Белинский, который сумел так благожелательно оценить и оправдать даже бессистемность Гейне, сам по себе стремится мыслить систематически, а систему, начатки такой системности дают ему эстетика и история литературы. На почву этого и должно опереться все то субъективно· личностное, что выступает как условие деятельности критика. Самая тонкая оценка Белинского в конце концов не удовлетворяет — надо выстроить историю литературы как ее противоречивую логику. Благодаря этому критические работы Белинского, начиная с «Литературных мечтаний» и вплоть до капитальных «Сочинений Александра Пушкина», перерастают в очерки истории литературы.

Как критики, Белинский и его немецкий современник почти во всем противоположны.
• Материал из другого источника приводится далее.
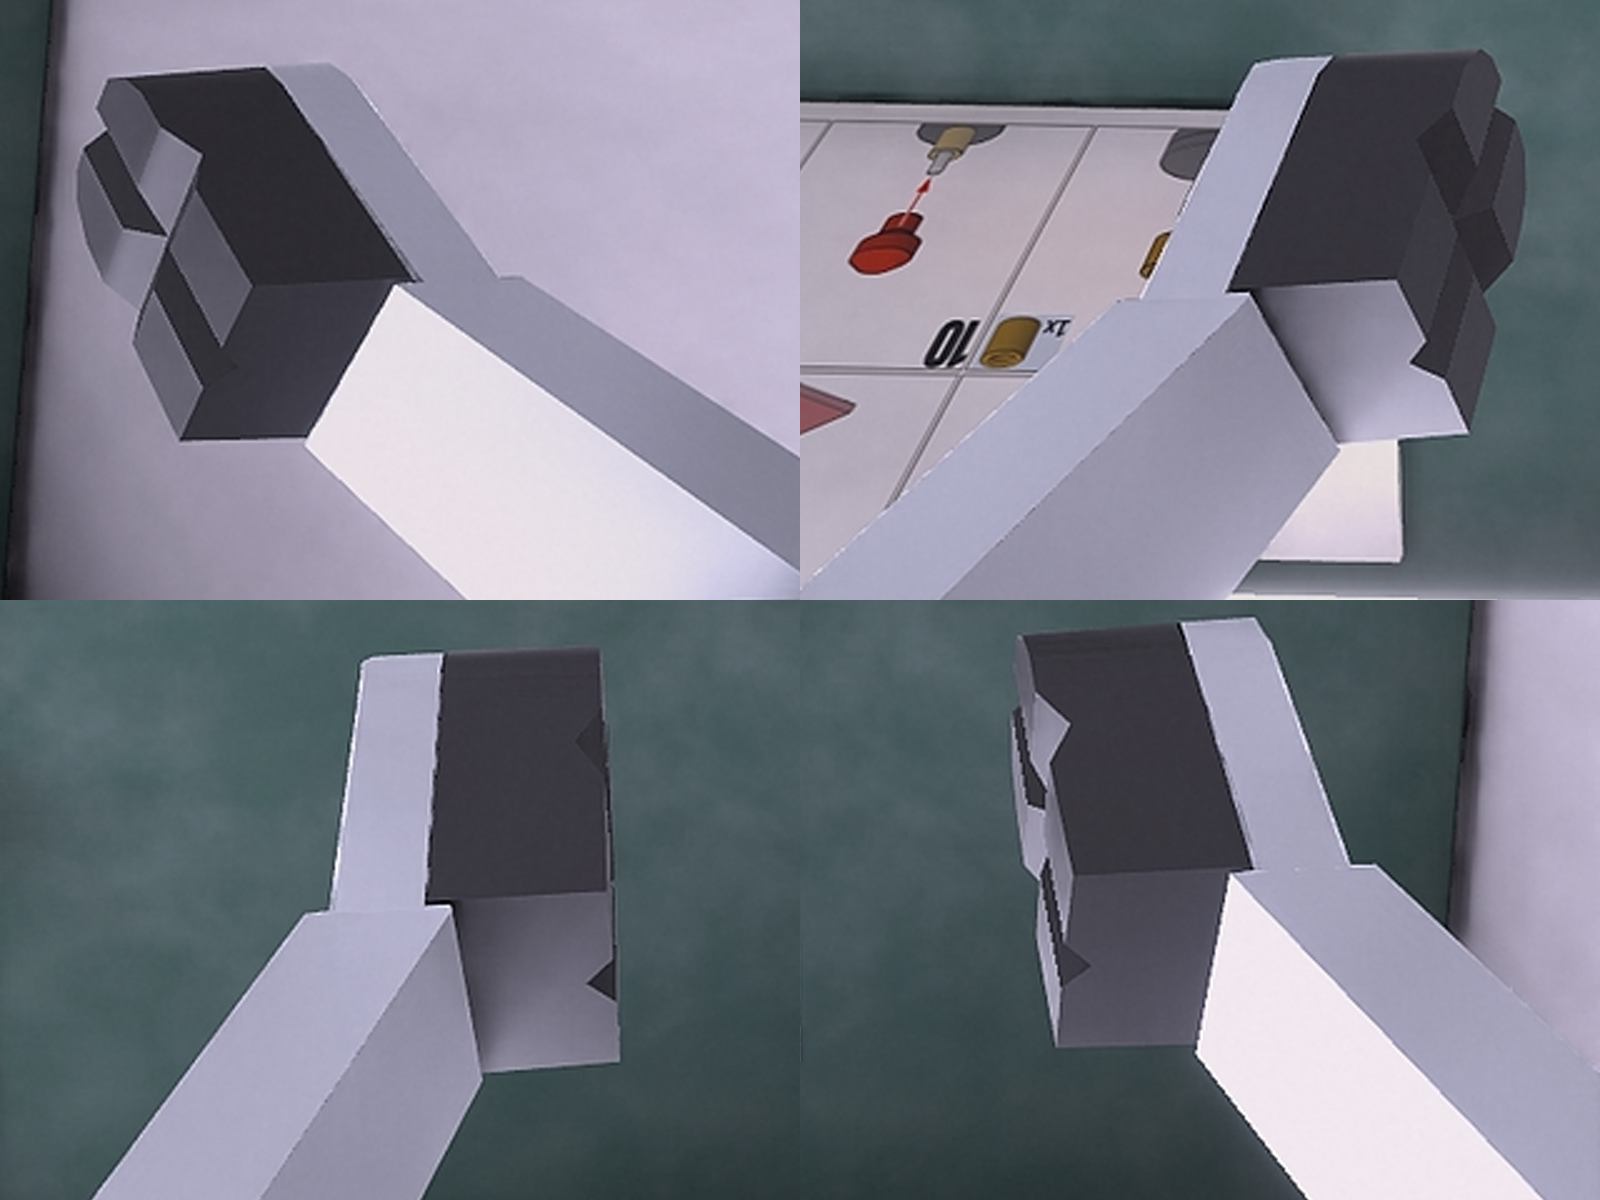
Существенно же то, что во всем этом противоположном сказывается ситуация, складывающаяся в национальной культуре. Можно было бы думать, что немецкое литературное сознание идет значительно впереди русского: ведь действительно, возможность эстетского субъективизма, самолюбования — это нечто новое в культуре, чего не было раньше и чего не было в России. За этим стоит такой уровень высвобожденности индивида из устойчивых связей, социальных, жизненных, культурных, который прежде не был возможен. Но вместе с тем можно видеть и то, что такой субъективизм, еще не виданный в истории — не испробованный в поэзии, тем более в критике, — болен вчерашними противоречиями. Сама неразрешенность «застарелой» проблематики и не дает мысли или художественному творчеству найти подлинно новые пути, а этим и объясняется и привязанность критика к поэтике 30—40-х годов, и преувеличение собственного «я», которое перенапрягается, силясь подняться над извечным кругом своих проблем.
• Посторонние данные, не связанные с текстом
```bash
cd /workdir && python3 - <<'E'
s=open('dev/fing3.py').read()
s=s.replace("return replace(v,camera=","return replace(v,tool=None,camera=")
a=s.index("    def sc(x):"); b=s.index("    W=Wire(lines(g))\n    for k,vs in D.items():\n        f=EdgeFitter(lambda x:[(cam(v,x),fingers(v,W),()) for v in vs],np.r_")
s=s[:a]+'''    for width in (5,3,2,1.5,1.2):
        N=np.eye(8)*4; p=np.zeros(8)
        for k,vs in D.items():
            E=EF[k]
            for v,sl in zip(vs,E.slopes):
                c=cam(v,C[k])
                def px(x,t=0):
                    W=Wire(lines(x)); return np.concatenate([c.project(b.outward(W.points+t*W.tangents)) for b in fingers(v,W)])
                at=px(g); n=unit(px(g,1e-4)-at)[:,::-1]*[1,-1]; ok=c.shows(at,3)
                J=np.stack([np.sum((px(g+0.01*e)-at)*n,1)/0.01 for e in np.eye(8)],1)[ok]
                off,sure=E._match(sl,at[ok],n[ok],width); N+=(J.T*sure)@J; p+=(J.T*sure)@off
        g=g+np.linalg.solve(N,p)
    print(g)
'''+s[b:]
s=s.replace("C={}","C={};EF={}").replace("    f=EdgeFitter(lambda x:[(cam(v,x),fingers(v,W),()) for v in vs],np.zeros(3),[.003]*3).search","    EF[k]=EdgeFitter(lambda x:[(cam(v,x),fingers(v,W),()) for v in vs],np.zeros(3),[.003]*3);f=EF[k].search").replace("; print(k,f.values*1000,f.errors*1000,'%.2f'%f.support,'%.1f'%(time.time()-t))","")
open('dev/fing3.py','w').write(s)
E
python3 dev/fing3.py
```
О чем идет сейчас речь? Во-первых, об истолковании роли искусства в жизни; во-вторых, об отношении к традиции. Оба этих момента взаимосвязаны, а с ними связаны другие, более частные.

Вот один неразрешимый круг — это круг эстетики автономного художественного произведения, понятого по Канту, Морицу, Гете, Шиллеру, и представление о произведении искусства, функция которого всегда служебна и подчинена известным прагматическим целям и интересам. В целом эстетика 1820—1840-х годов отходит от классически-романти-ческой идеи автономности искусства и не доверяет ей (как убедительно показал Ф. Зенгле). Но не так поступает Гейне. Он, с одной стороны, выступает против чистого эстетизма и вслед за В. Менцелем провозглашает конец «художественного периода», т. е. такого, когда художник был занят будто бы исключительно искусством, отвернувшись от проблем жизни. «Сам принцип эпохи Гете, идея искусства, отступает, восходит заря нового времени с новым принципом», — заявляет Гейне в 1828 г. (4, 246). Спустя три года Гейне писал: «Мое прежнее предсказание конца эстетической эпохи, которая началась, когда Гете лежал в колыбели, и завершится, когда он будет лежать в гробу, как кажется, близко к осуществлению. Существующее искусство должно погибнуть, поскольку сам принцип его коренится в отжившем старом режиме…» (4, 343).